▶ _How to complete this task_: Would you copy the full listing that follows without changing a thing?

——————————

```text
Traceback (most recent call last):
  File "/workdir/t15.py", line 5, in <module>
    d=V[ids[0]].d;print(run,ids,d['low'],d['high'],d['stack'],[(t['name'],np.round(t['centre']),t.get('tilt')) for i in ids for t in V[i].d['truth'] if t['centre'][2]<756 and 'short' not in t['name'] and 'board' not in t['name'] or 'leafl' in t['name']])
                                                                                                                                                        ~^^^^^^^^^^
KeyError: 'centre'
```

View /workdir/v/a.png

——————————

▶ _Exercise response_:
```text
Traceback (most recent call last):
  File "/workdir/t15.py", line 5, in <module>
    d=V[ids[0]].d;print(run,ids,d['low'],d['high'],d['stack'],[(t['name'],np.round(t['centre']),t.get('tilt')) for i in ids for t in V[i].d['truth'] if t['centre'][2]<756 and 'short' not in t['name'] and 'board' not in t['name'] or 'leafl' in t['name']])
                                                                                                                                                        ~^^^^^^^^^^
KeyError: 'centre'
```

View /workdir/v/a.png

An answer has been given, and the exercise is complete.